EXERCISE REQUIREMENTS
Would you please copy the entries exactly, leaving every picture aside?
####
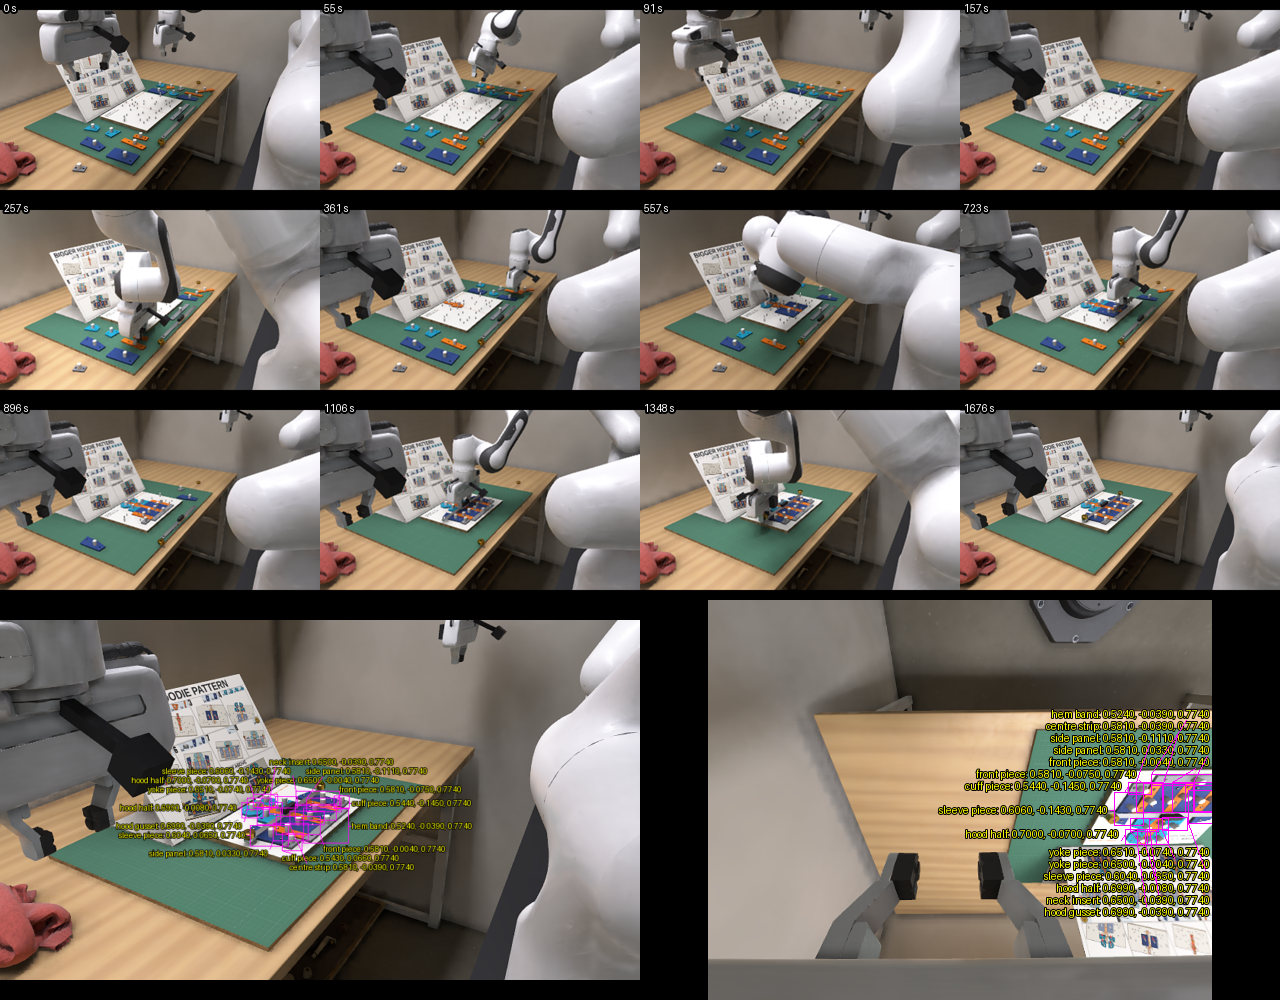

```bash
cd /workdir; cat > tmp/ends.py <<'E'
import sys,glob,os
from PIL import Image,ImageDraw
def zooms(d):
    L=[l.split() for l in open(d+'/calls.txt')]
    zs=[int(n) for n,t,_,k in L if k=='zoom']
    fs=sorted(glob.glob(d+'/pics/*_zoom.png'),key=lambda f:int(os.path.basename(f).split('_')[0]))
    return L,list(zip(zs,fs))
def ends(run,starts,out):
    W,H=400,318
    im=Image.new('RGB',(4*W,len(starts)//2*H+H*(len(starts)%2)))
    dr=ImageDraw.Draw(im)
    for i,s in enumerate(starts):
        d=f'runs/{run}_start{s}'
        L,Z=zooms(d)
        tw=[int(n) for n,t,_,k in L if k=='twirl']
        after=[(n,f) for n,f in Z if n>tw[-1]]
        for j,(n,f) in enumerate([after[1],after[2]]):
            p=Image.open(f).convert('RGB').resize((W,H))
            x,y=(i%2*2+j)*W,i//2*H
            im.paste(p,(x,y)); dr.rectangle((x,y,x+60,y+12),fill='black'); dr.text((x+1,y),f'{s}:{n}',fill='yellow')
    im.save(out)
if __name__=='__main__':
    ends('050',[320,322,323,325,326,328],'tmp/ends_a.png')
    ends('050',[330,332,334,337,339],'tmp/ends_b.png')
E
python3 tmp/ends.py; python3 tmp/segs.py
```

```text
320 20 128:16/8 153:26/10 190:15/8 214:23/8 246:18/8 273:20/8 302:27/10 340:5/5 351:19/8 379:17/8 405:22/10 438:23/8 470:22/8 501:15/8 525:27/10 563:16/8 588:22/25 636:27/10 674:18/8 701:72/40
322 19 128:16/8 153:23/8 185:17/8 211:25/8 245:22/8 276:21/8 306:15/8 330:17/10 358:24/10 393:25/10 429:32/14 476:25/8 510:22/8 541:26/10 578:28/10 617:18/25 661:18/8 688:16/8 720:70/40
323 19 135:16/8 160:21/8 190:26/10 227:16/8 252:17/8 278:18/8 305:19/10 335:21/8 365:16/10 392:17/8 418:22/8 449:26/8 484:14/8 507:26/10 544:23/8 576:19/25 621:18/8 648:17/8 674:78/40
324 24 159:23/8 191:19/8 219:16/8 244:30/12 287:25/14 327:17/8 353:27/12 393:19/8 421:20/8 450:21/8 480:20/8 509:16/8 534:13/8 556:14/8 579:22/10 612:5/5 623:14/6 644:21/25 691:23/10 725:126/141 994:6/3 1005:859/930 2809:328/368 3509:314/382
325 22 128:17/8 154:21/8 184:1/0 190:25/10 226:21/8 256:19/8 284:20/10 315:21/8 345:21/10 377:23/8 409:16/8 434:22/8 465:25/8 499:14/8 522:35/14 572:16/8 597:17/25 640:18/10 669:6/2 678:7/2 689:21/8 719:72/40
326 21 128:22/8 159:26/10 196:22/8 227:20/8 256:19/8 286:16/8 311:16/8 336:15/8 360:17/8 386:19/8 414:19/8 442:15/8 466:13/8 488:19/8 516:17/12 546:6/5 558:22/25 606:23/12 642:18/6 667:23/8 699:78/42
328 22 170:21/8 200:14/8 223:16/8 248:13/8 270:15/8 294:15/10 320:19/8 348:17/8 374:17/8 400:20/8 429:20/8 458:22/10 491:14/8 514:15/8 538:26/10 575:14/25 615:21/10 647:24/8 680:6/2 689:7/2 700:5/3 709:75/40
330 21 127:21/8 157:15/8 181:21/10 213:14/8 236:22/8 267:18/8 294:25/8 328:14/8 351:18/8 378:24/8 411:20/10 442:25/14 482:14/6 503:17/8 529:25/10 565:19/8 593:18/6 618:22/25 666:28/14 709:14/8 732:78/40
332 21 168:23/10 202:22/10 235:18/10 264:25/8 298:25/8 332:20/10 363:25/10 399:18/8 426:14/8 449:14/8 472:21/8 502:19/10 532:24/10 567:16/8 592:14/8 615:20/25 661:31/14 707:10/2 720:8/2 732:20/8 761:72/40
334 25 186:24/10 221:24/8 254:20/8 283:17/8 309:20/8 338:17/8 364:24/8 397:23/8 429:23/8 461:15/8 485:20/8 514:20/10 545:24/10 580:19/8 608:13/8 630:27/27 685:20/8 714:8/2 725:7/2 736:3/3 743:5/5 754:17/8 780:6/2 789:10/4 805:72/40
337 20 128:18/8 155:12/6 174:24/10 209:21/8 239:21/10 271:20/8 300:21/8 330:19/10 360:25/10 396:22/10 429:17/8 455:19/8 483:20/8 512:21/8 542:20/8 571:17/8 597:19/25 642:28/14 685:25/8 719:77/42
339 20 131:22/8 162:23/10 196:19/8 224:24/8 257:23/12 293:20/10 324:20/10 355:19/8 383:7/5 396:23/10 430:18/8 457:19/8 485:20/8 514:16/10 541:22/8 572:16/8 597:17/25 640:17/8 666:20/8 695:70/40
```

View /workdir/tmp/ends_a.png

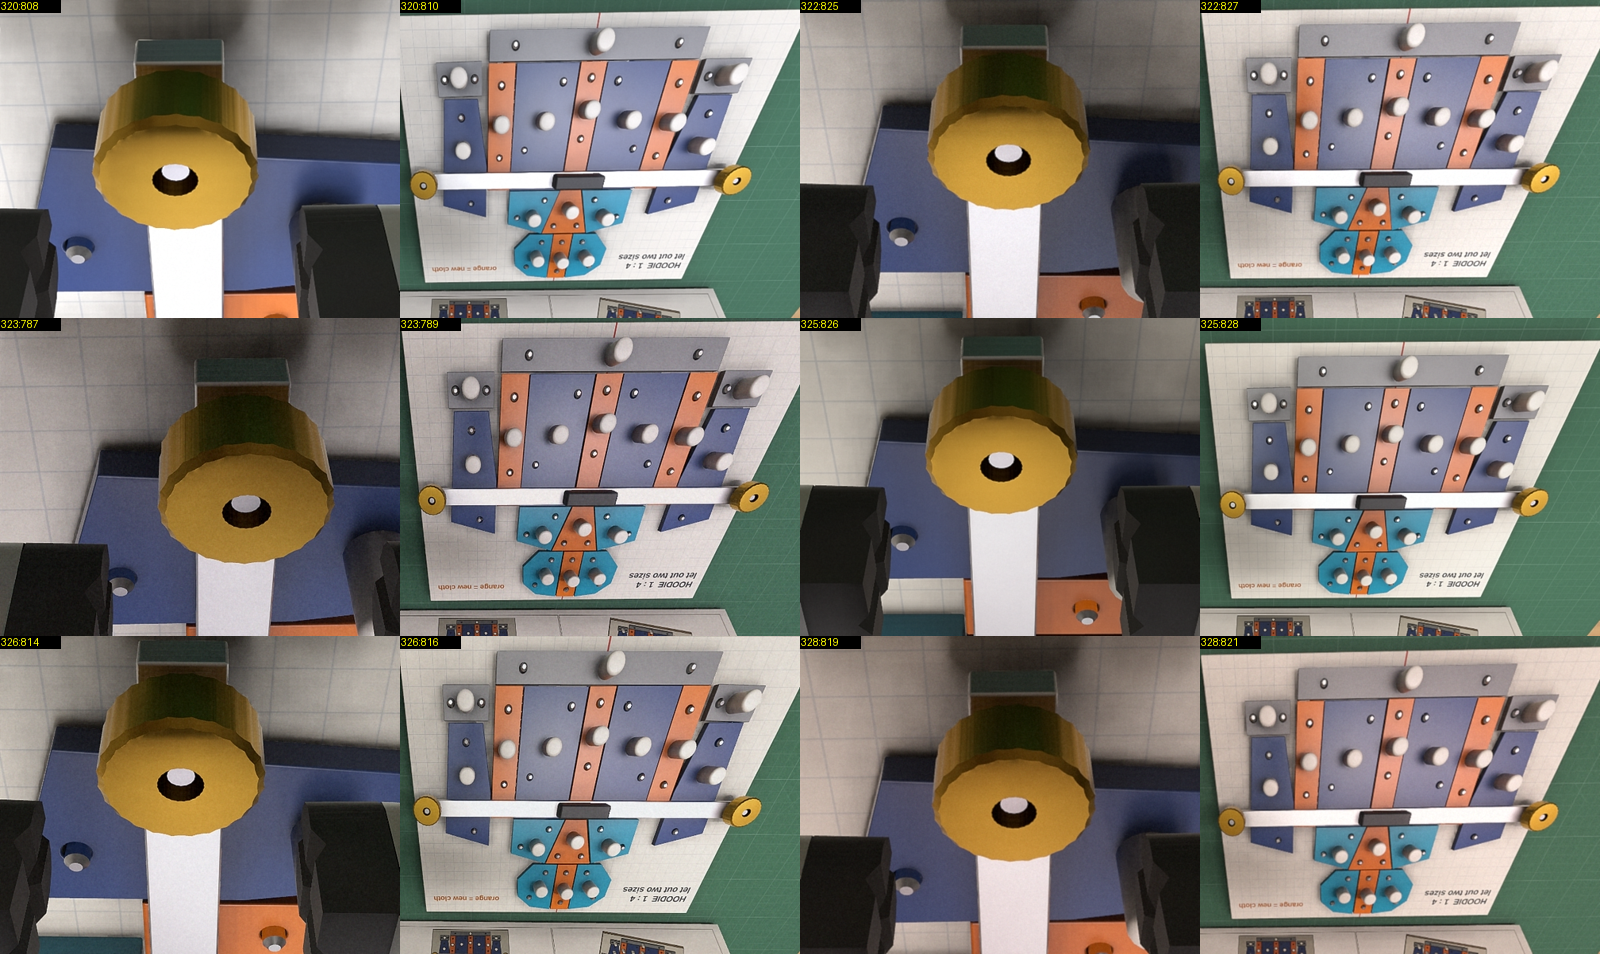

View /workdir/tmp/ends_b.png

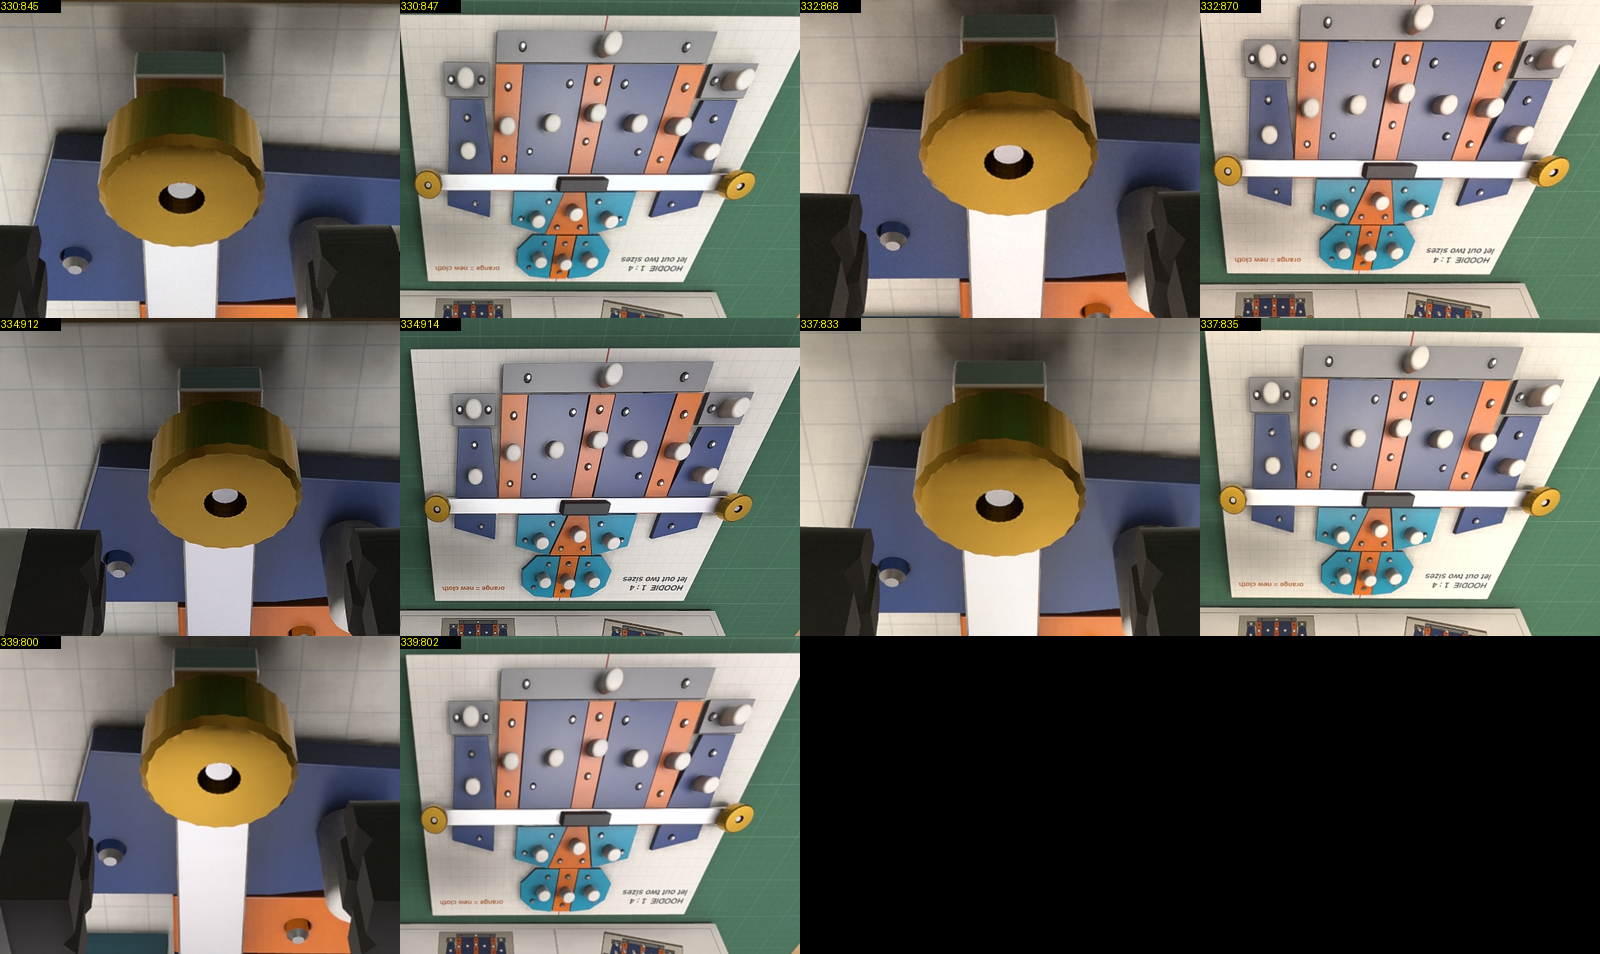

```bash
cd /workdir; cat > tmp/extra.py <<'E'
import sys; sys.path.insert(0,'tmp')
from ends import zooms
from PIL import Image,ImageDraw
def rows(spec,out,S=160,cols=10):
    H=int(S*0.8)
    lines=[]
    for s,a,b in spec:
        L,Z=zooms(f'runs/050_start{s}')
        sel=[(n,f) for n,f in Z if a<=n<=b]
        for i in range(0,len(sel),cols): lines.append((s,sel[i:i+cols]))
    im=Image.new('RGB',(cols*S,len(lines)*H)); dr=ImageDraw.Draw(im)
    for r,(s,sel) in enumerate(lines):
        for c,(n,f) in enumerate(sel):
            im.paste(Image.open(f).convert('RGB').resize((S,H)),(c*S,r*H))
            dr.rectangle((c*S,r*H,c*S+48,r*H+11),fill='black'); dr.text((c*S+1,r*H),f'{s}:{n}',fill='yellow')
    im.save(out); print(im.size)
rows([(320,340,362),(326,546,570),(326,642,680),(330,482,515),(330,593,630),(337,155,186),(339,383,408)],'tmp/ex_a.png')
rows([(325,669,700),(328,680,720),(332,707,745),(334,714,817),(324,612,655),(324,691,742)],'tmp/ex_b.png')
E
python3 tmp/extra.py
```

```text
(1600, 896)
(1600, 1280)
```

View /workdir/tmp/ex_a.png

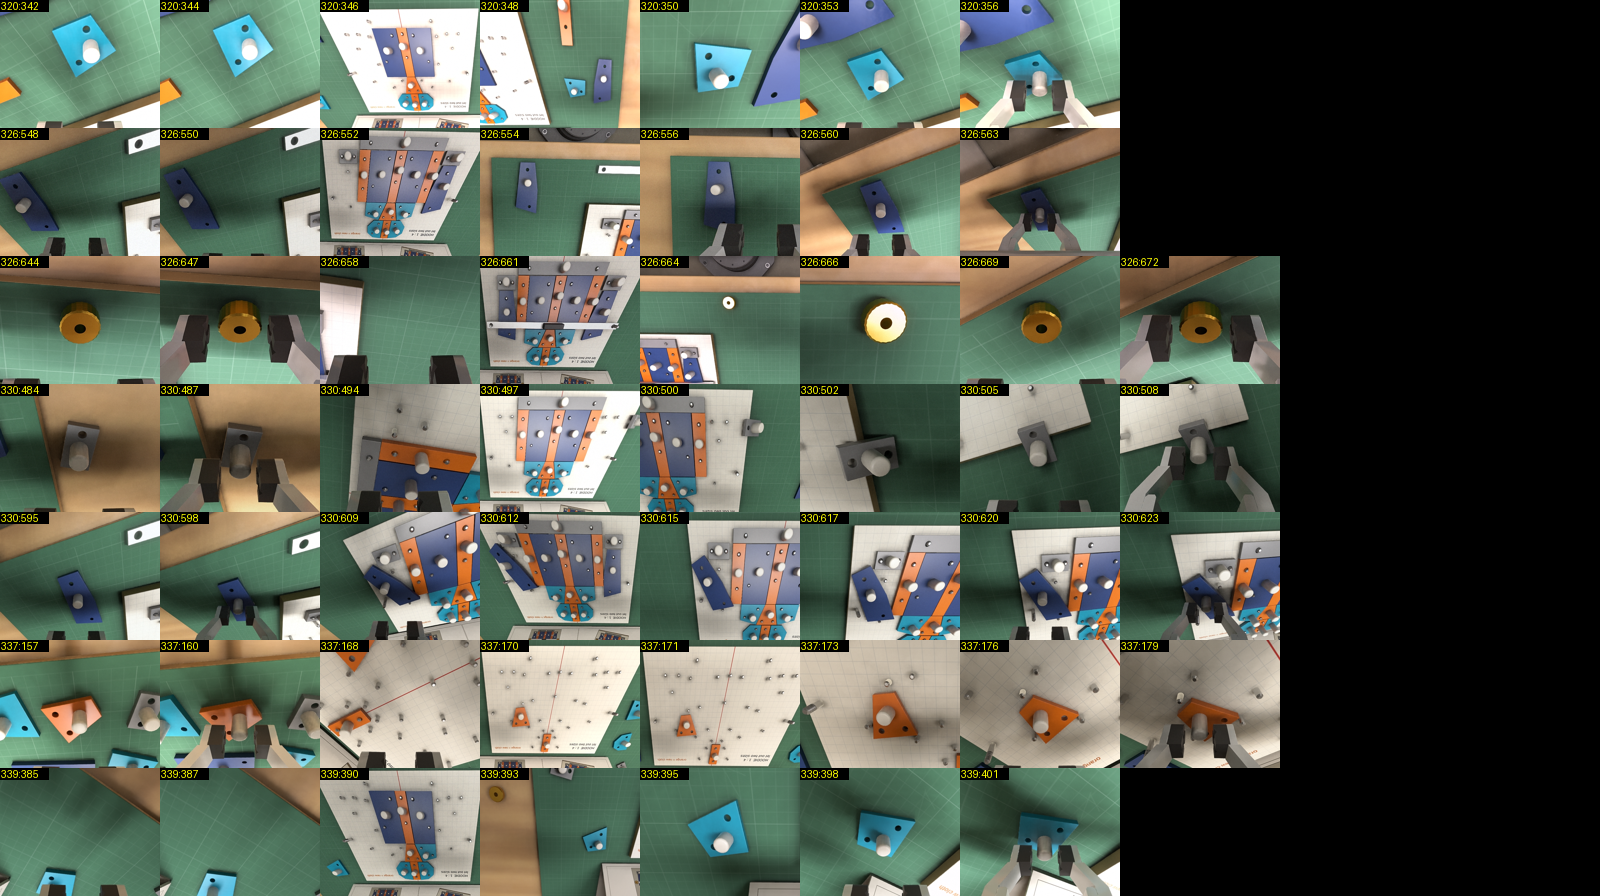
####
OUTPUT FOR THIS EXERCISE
```bash
cd /workdir; cat > tmp/ends.py <<'E'
import sys,glob,os
from PIL import Image,ImageDraw
def zooms(d):
    L=[l.split() for l in open(d+'/calls.txt')]
    zs=[int(n) for n,t,_,k in L if k=='zoom']
    fs=sorted(glob.glob(d+'/pics/*_zoom.png'),key=lambda f:int(os.path.basename(f).split('_')[0]))
    return L,list(zip(zs,fs))
def ends(run,starts,out):
    W,H=400,318
    im=Image.new('RGB',(4*W,len(starts)//2*H+H*(len(starts)%2)))
    dr=ImageDraw.Draw(im)
    for i,s in enumerate(starts):
        d=f'runs/{run}_start{s}'
        L,Z=zooms(d)
        tw=[int(n) for n,t,_,k in L if k=='twirl']
        after=[(n,f) for n,f in Z if n>tw[-1]]
        for j,(n,f) in enumerate([after[1],after[2]]):
            p=Image.open(f).convert('RGB').resize((W,H))
            x,y=(i%2*2+j)*W,i//2*H
            im.paste(p,(x,y)); dr.rectangle((x,y,x+60,y+12),fill='black'); dr.text((x+1,y),f'{s}:{n}',fill='yellow')
    im.save(out)
if __name__=='__main__':
    ends('050',[320,322,323,325,326,328],'tmp/ends_a.png')
    ends('050',[330,332,334,337,339],'tmp/ends_b.png')
E
python3 tmp/ends.py; python3 tmp/segs.py
```

```text
320 20 128:16/8 153:26/10 190:15/8 214:23/8 246:18/8 273:20/8 302:27/10 340:5/5 351:19/8 379:17/8 405:22/10 438:23/8 470:22/8 501:15/8 525:27/10 563:16/8 588:22/25 636:27/10 674:18/8 701:72/40
322 19 128:16/8 153:23/8 185:17/8 211:25/8 245:22/8 276:21/8 306:15/8 330:17/10 358:24/10 393:25/10 429:32/14 476:25/8 510:22/8 541:26/10 578:28/10 617:18/25 661:18/8 688:16/8 720:70/40
323 19 135:16/8 160:21/8 190:26/10 227:16/8 252:17/8 278:18/8 305:19/10 335:21/8 365:16/10 392:17/8 418:22/8 449:26/8 484:14/8 507:26/10 544:23/8 576:19/25 621:18/8 648:17/8 674:78/40
324 24 159:23/8 191:19/8 219:16/8 244:30/12 287:25/14 327:17/8 353:27/12 393:19/8 421:20/8 450:21/8 480:20/8 509:16/8 534:13/8 556:14/8 579:22/10 612:5/5 623:14/6 644:21/25 691:23/10 725:126/141 994:6/3 1005:859/930 2809:328/368 3509:314/382
325 22 128:17/8 154:21/8 184:1/0 190:25/10 226:21/8 256:19/8 284:20/10 315:21/8 345:21/10 377:23/8 409:16/8 434:22/8 465:25/8 499:14/8 522:35/14 572:16/8 597:17/25 640:18/10 669:6/2 678:7/2 689:21/8 719:72/40
326 21 128:22/8 159:26/10 196:22/8 227:20/8 256:19/8 286:16/8 311:16/8 336:15/8 360:17/8 386:19/8 414:19/8 442:15/8 466:13/8 488:19/8 516:17/12 546:6/5 558:22/25 606:23/12 642:18/6 667:23/8 699:78/42
328 22 170:21/8 200:14/8 223:16/8 248:13/8 270:15/8 294:15/10 320:19/8 348:17/8 374:17/8 400:20/8 429:20/8 458:22/10 491:14/8 514:15/8 538:26/10 575:14/25 615:21/10 647:24/8 680:6/2 689:7/2 700:5/3 709:75/40
330 21 127:21/8 157:15/8 181:21/10 213:14/8 236:22/8 267:18/8 294:25/8 328:14/8 351:18/8 378:24/8 411:20/10 442:25/14 482:14/6 503:17/8 529:25/10 565:19/8 593:18/6 618:22/25 666:28/14 709:14/8 732:78/40
332 21 168:23/10 202:22/10 235:18/10 264:25/8 298:25/8 332:20/10 363:25/10 399:18/8 426:14/8 449:14/8 472:21/8 502:19/10 532:24/10 567:16/8 592:14/8 615:20/25 661:31/14 707:10/2 720:8/2 732:20/8 761:72/40
334 25 186:24/10 221:24/8 254:20/8 283:17/8 309:20/8 338:17/8 364:24/8 397:23/8 429:23/8 461:15/8 485:20/8 514:20/10 545:24/10 580:19/8 608:13/8 630:27/27 685:20/8 714:8/2 725:7/2 736:3/3 743:5/5 754:17/8 780:6/2 789:10/4 805:72/40
337 20 128:18/8 155:12/6 174:24/10 209:21/8 239:21/10 271:20/8 300:21/8 330:19/10 360:25/10 396:22/10 429:17/8 455:19/8 483:20/8 512:21/8 542:20/8 571:17/8 597:19/25 642:28/14 685:25/8 719:77/42
339 20 131:22/8 162:23/10 196:19/8 224:24/8 257:23/12 293:20/10 324:20/10 355:19/8 383:7/5 396:23/10 430:18/8 457:19/8 485:20/8 514:16/10 541:22/8 572:16/8 597:17/25 640:17/8 666:20/8 695:70/40
```

View /workdir/tmp/ends_a.png


View /workdir/tmp/ends_b.png


```bash
cd /workdir; cat > tmp/extra.py <<'E'
import sys; sys.path.insert(0,'tmp')
from ends import zooms
from PIL import Image,ImageDraw
def rows(spec,out,S=160,cols=10):
    H=int(S*0.8)
    lines=[]
    for s,a,b in spec:
        L,Z=zooms(f'runs/050_start{s}')
        sel=[(n,f) for n,f in Z if a<=n<=b]
        for i in range(0,len(sel),cols): lines.append((s,sel[i:i+cols]))
    im=Image.new('RGB',(cols*S,len(lines)*H)); dr=ImageDraw.Draw(im)
    for r,(s,sel) in enumerate(lines):
        for c,(n,f) in enumerate(sel):
            im.paste(Image.open(f).convert('RGB').resize((S,H)),(c*S,r*H))
            dr.rectangle((c*S,r*H,c*S+48,r*H+11),fill='black'); dr.text((c*S+1,r*H),f'{s}:{n}',fill='yellow')
    im.save(out); print(im.size)
rows([(320,340,362),(326,546,570),(326,642,680),(330,482,515),(330,593,630),(337,155,186),(339,383,408)],'tmp/ex_a.png')
rows([(325,669,700),(328,680,720),(332,707,745),(334,714,817),(324,612,655),(324,691,742)],'tmp/ex_b.png')
E
python3 tmp/extra.py
```

```text
(1600, 896)
(1600, 1280)
```

View /workdir/tmp/ex_a.png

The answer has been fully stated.